Friday, August 21, 2015

Styracosaurus & Velociraptor


(Image comes from the Paizo blog and is © Paizo Publishing.)

A star of dinosaur picture books for its horned frill, the styracosaurus in the Pathfinder game uses those horns in a devastating defense (up to five attacks of opportunity in a single round).  Meanwhile, the movie star velociraptor gets cut down to its paleontologically accurate size—only one-and-a-half feet tall—but with sickle-like claws and coordinated pack hunting, that’s still deadly enough when facing novice adventurers, particularly those who have never seen a dinosaur before.

Orcs love “spearshields—their word for styracosauruses.  They goad their beasts into wherever the fighting is thickest, where the dinosaurs’ thrashing can have the most devastating effect.  Orcs paint the frills of their beasts in tribal colors, and knowledgeable adventurers can use this to figure out which tribe is currently in charge—or even to sneak through orc lands themselves, if they have a styracosaurus companion they can paint.

Velociraptors are a constant hazard in the Oni’s Tears, an archipelago favored by pirates, smugglers, spice merchants, and drug runners (the last two often being one and the same).  More than one ghost ship has turned out to be the result of a pack of velociraptors sneaking aboard and eviscerating the crew.

Drought has struck the White Eagle Desert for the third year in a row.  Now even traditionally healthy rivers are drying up.  To the rock gnome village of Mollawud, this means they are no longer protected on three sides by water.  The gnomes need help defending their homes and fields against the velociraptors that are now free to strike at them day and night.  If the adventurers instead try to help the gnomes move, they must defend them along the way against heat exhaustion, fire wolves, thylacines, bunyips, and their fever gnome kin.

Pathfinder Bestiary 4 59

Man, you guys have gone nuts with the likes/reblogs this week.  Thanks!

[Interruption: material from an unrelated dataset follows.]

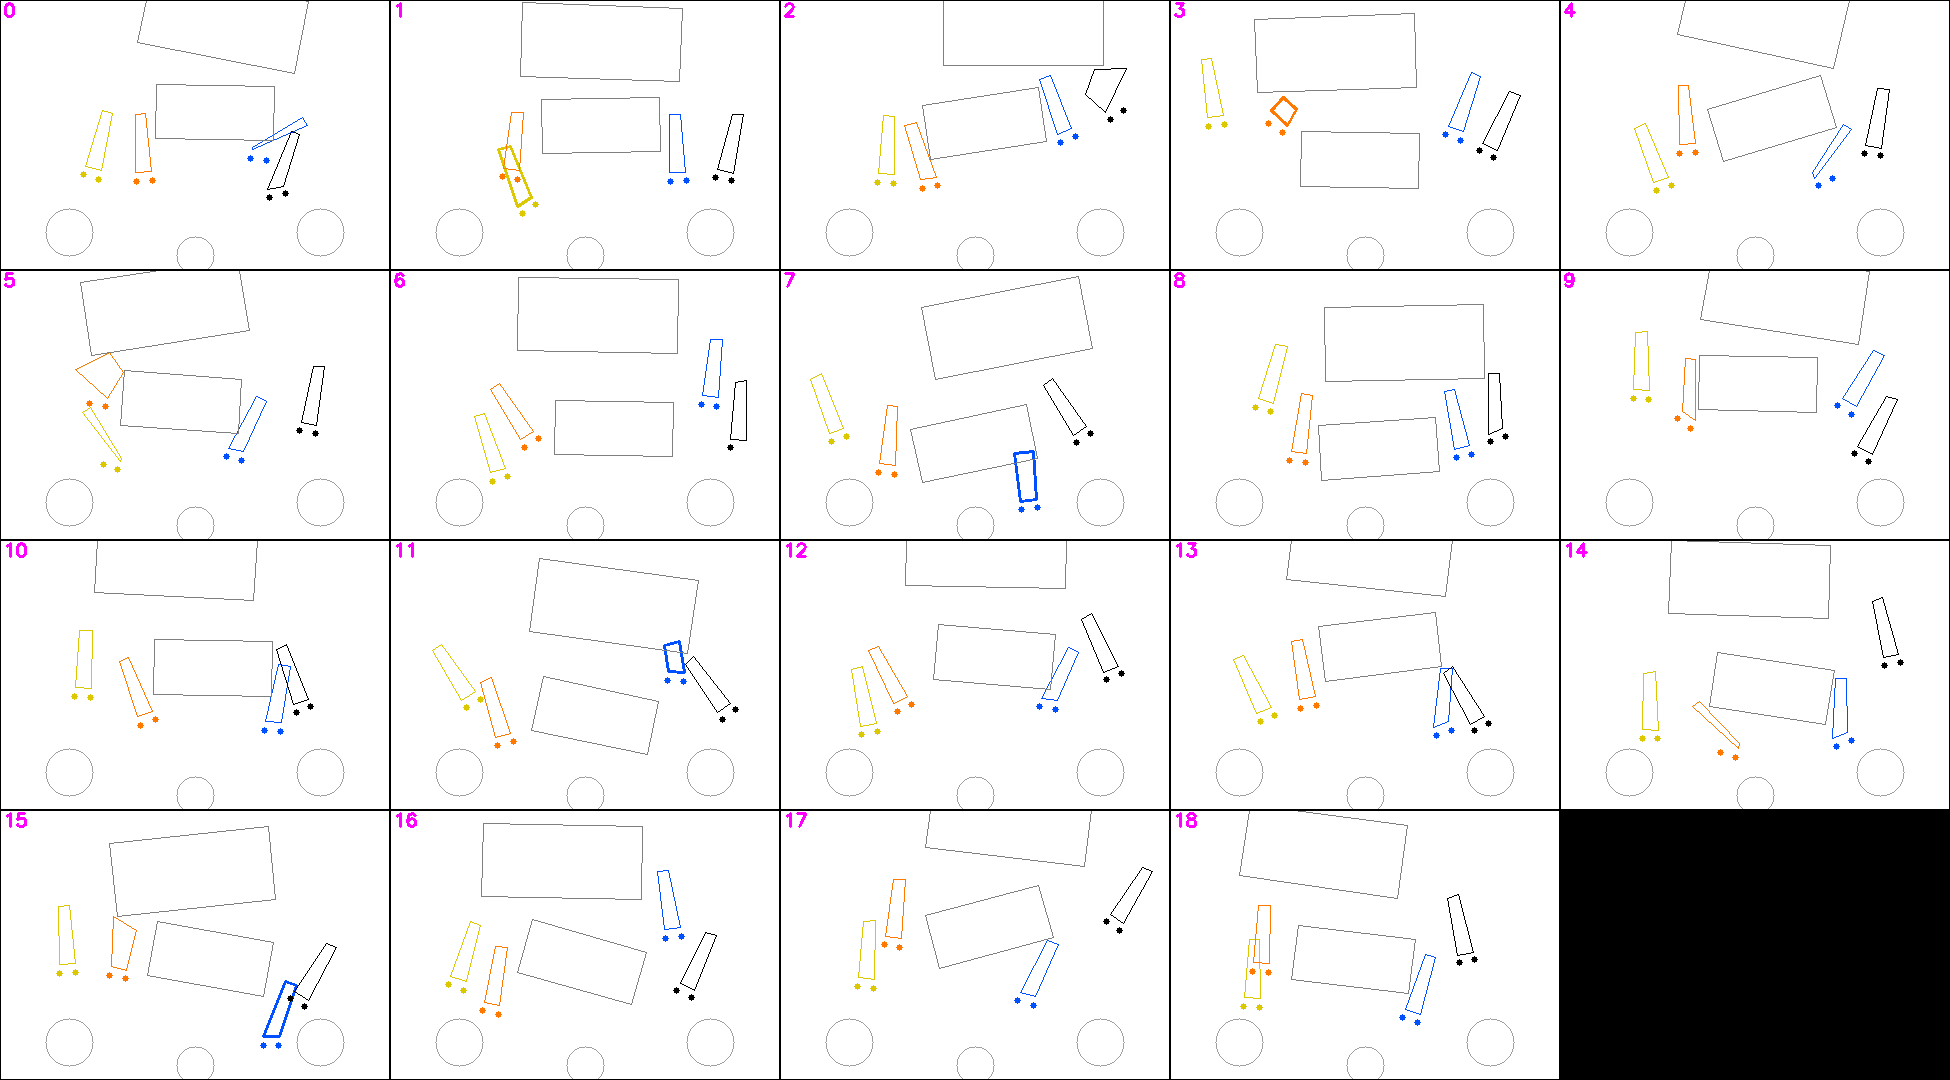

I got several nice private notes from people reacting to this answer I posted two weekends back, and among the lines in one of them was the following:

I’d love for you to continue, as your posts are always fantastic inspiration for my own game, but it sounds like you’re getting a bit burned out.

To which my response was, “Oh noes!  Everyone thinks I’m burned out!”

If you read the other weekend’s post and thought that’s what I was saying, that’s my bad for leading you astray.  I am definitely *not* burned out on The Daily Bestiary—not at all; I could keep this up forever.  There’s just also all this other stuff I want to do too, and only 24 hours in a day.  It’s not a question of being burned out; it's a question of “How do I deliver the most awesome content I can and have fun doing it?”  Ideally I can do The Daily Bestiary *and* all that other stuff, but I also have to pay a mortgage and occasionally sleep, too.  So I’m just trying to figure out how to juggle all of that and still serve up the best entertainment I can, in whatever form it takes.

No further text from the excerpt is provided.